Division of Genetics and Epidemiology, The Institute of Cancer Research, 15 Cotswold Road, London SM2 5NG, UK.
1] Division of Breast Cancer Research, The Institute of Cancer Research, 237 Fulham Road, London SW3 6JB, UK [2] Academic Department of Biochemistry, Royal Marsden Hospital NHS Foundation Trust, Fulham Road, London SW3 6JJ, UK.
Br J Cancer. 2014 Apr 2;110(7):1898-907. doi: 10.1038/bjc.2014.64. Epub 2014 Feb 11.
Mammographic density and sex hormone levels are strong risk factors for breast cancer, but it is unclear whether they represent the same aetiological entity or are independent risk factors.
Within the Breakthrough Generations Study cohort, we conducted a case-control study of 265 postmenopausal breast cancer cases and 343 controls with prediagnostic mammograms and blood samples.
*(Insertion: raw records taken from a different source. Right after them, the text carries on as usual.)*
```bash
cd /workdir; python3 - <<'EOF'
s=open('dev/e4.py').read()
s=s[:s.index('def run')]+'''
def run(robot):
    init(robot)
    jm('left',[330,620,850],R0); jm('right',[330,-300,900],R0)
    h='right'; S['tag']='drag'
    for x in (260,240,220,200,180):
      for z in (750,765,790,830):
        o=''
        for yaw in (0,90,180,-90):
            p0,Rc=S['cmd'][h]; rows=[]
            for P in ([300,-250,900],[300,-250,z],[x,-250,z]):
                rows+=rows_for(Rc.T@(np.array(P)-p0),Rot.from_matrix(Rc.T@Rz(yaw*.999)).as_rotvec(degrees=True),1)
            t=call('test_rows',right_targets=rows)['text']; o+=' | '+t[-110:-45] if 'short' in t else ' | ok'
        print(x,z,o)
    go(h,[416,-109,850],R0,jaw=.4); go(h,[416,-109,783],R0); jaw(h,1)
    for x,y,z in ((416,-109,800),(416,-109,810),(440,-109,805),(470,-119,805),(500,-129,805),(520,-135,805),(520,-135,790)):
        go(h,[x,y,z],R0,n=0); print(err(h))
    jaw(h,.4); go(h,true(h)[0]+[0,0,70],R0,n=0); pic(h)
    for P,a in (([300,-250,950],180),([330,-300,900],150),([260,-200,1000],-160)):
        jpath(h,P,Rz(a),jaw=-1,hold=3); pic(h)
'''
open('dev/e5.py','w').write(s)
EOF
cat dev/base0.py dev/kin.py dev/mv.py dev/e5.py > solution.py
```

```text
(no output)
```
Plasma was assayed for oestradiol, testosterone and sex hormone-binding globulin (SHBG) concentrations and mammographic density assessed by Cumulus.
Oestradiol and testosterone were negatively and SHBG positively associated with percentage density and absolute dense area, but after adjusting for body mass index the associations remained significant only for SHBG. Breast cancer risk was independently and significantly positively associated with percentage density (P=0.002), oestradiol (P=0.002) and testosterone (P=0.007) levels. Women in the highest tertile of both density and sex hormone level were at greatest risk, with an odds ratio of 7.81 (95% confidence interval (CI): 2.89-21.1) for oestradiol and 4.57 (95% CI: 1.75-11.9) for testosterone and high density compared with those who were in the lowest tertiles. The cumulative risk of breast cancer in the highest oestradiol and density tertiles, representing 8% of controls, was estimated as 12.8% at ages 50-69 years and 19.4% at ages 20-79 years, and in the lowest tertiles was 1.7% and 4.3%, respectively. Associations of breast cancer risk with tertiles of mammographic dense area were less strong than for percentage density.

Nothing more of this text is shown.